The 11-woman, one-man jury ruled after a nine-day trial that Chrysler was 99% at fault for the crash and the pickup driver was 1% at fault. Jurors also determined that Chrysler failed to warn the family of the hazards of driving the Jeep. They ruled that the Waldens should get $30 million for Remi’s pain and suffering and $120 million for the full value of his life, according to a verdict form.

Mike Palese, spokesman for Chrysler parent company FCA US, said the company is disappointed with the verdict and would appeal. Chrysler, he said, was prevented from presenting data submitted to federal safety regulators showing that the vehicles did not pose an unreasonable safety risk.

“The vehicles are not defective,” Palese said.
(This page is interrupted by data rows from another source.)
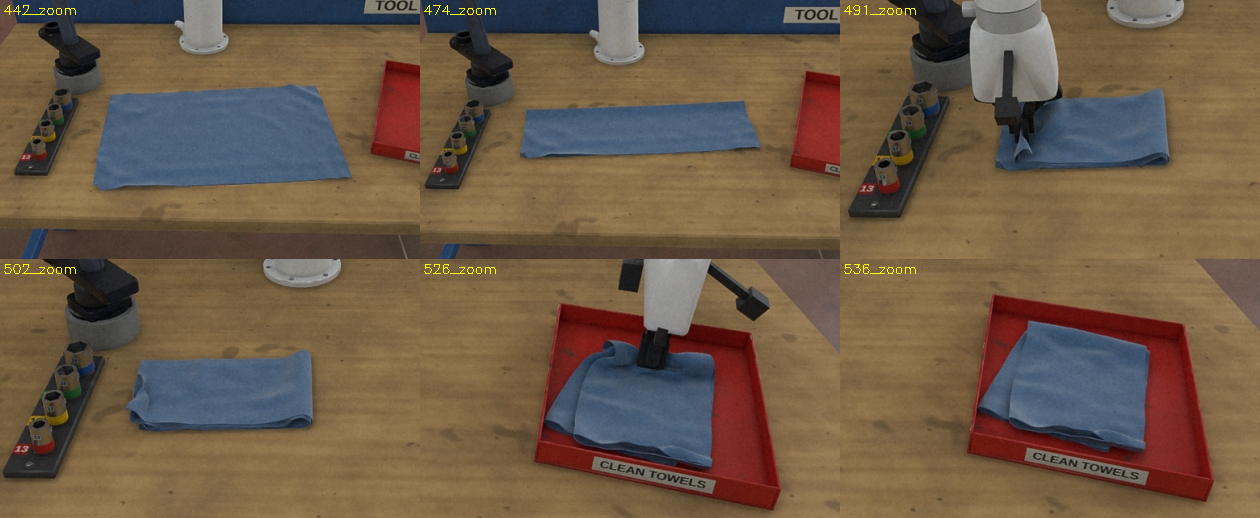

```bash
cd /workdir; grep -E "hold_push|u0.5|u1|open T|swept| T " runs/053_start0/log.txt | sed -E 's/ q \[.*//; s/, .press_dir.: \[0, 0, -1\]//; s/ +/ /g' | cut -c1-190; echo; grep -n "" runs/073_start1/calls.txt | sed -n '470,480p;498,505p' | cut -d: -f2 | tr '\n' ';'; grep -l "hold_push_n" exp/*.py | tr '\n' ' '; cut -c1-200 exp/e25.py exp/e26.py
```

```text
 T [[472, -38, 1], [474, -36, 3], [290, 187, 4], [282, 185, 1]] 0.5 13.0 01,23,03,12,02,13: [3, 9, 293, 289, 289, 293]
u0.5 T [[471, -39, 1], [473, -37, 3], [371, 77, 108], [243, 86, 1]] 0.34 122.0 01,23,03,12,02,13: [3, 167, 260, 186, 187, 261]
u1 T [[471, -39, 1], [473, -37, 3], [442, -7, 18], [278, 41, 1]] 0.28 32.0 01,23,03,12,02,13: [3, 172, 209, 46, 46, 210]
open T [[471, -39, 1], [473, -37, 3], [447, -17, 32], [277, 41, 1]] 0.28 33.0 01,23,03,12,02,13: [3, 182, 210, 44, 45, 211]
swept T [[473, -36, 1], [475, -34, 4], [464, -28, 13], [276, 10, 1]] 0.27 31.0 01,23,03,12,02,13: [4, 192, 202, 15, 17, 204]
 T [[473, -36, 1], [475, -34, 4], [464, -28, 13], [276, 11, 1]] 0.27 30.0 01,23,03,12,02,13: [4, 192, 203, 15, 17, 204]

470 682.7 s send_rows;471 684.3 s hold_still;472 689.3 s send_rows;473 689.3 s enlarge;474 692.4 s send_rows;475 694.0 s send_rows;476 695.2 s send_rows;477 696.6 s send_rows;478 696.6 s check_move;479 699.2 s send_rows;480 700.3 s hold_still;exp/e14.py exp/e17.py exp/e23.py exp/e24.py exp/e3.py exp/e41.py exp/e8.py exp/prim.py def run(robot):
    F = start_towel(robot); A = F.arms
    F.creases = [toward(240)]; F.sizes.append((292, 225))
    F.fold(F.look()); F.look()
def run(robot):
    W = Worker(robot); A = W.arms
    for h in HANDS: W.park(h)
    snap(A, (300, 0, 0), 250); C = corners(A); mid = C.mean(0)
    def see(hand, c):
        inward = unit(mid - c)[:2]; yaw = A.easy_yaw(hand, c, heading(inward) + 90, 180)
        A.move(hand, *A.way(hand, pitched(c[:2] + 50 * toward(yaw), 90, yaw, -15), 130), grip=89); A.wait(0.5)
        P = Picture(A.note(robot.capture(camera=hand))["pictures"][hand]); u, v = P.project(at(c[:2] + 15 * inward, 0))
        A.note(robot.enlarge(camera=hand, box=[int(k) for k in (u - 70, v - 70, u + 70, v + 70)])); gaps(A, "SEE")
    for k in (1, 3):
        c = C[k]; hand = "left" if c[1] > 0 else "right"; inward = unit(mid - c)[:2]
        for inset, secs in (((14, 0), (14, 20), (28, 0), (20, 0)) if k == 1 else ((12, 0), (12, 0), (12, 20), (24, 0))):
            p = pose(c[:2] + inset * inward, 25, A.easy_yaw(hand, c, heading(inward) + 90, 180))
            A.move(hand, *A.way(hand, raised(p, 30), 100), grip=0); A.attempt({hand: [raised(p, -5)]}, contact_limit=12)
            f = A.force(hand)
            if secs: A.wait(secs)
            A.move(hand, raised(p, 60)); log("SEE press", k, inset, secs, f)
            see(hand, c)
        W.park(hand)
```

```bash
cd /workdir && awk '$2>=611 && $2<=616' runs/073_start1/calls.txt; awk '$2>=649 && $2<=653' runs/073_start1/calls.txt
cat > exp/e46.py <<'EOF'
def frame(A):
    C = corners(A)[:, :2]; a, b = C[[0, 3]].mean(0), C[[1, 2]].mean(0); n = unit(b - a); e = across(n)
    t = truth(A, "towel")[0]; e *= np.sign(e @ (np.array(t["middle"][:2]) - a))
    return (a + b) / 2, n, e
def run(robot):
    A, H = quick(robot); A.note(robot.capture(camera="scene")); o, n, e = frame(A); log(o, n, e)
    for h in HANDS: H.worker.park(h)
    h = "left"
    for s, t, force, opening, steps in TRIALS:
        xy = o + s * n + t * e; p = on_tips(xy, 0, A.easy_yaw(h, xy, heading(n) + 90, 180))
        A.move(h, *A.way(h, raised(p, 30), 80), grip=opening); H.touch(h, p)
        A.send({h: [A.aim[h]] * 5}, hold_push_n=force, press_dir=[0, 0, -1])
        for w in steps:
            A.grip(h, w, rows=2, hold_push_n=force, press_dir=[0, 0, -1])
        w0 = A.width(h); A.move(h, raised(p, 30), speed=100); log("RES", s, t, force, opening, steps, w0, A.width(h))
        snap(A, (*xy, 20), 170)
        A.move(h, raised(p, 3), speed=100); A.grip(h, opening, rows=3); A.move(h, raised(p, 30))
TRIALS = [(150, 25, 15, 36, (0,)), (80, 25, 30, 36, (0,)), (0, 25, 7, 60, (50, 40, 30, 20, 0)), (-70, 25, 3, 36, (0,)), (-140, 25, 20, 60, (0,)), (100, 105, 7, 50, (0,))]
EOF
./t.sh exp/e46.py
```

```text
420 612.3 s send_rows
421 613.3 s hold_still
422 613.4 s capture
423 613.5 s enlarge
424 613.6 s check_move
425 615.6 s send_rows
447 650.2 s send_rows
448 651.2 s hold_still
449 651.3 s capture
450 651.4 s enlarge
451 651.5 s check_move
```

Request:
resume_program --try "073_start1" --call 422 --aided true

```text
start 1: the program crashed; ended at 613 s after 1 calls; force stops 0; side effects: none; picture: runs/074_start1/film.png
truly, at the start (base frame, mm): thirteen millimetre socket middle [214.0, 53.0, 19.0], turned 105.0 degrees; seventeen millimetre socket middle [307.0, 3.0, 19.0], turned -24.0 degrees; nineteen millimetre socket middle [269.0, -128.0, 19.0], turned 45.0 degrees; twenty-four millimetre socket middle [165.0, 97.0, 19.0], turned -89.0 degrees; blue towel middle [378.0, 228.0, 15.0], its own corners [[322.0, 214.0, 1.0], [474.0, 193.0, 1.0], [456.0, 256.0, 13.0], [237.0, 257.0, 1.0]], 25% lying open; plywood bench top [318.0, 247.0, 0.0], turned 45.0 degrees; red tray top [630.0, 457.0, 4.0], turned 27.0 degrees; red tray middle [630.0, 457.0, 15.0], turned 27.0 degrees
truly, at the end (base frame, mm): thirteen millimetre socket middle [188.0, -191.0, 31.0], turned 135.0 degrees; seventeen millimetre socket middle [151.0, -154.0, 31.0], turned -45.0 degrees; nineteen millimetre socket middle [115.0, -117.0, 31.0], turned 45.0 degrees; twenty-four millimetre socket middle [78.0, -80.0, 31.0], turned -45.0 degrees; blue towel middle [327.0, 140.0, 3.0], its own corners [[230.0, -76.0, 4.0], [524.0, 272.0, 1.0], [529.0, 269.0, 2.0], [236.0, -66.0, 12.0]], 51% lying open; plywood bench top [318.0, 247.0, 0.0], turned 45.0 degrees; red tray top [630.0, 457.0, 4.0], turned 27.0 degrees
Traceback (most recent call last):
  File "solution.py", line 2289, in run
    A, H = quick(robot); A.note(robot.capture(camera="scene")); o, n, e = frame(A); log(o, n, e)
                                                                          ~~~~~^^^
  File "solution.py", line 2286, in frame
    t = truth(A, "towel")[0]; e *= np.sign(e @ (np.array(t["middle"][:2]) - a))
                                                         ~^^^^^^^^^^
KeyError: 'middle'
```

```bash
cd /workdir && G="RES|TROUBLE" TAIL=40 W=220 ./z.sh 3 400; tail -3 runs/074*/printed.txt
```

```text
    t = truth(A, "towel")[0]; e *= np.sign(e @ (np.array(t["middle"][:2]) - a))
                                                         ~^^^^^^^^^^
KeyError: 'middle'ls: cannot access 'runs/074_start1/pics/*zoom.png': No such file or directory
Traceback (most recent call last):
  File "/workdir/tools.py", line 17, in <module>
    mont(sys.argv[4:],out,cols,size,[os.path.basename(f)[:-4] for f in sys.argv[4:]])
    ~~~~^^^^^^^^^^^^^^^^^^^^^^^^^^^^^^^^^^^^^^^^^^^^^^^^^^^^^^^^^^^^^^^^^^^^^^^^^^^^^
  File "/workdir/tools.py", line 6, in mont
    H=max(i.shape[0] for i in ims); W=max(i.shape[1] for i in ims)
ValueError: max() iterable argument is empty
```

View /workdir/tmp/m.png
During the trial Fiat Chrysler Chief executive officer Sergio Marchionne has defended the safety of Jeep products. He also denied trying to stop top federal regulators from finding a safety defect in older Jeeps with rear-positioned fuel tanks. Instead, he argued that the vehicles are safe, in a recorded deposition that was played for Georgia jurors in a wrongful death trial over a fuel tank fire that killed the boy.

The automaker firmly believes the older Jeep SUVs with gas tanks located behind the rear axle are no more susceptible to fires than other SUVs, Marchionne said.

“Our analysis of that data suggested these were defect-free vehicles, and that they performed exactly as the rest of the comparative class performed in the marketplace at the time. Our analysis suggests very clearly that this is not a defect,” Marchionne said in video-taped deposition.

Under government pressure, Fiat Chrysler recalled an estimated 1.56 million 2002-07 Jeep Liberty and 1993-2004 Jeep Grand Cherokee SUVs for the problem in June 2013, and agreed to install trailer hitches to protect the gas tanks. In an abundance of caution, it sent letters to 2.27 million owners, though it is not clear how many are still on the road.

Fiat Chrysler notes the vehicles met safety requirements at the time they were built, and insists they are not defective. The company also agreed to conduct a customer service campaign for another 1.2 million 1999-2004 Grand Cherokees.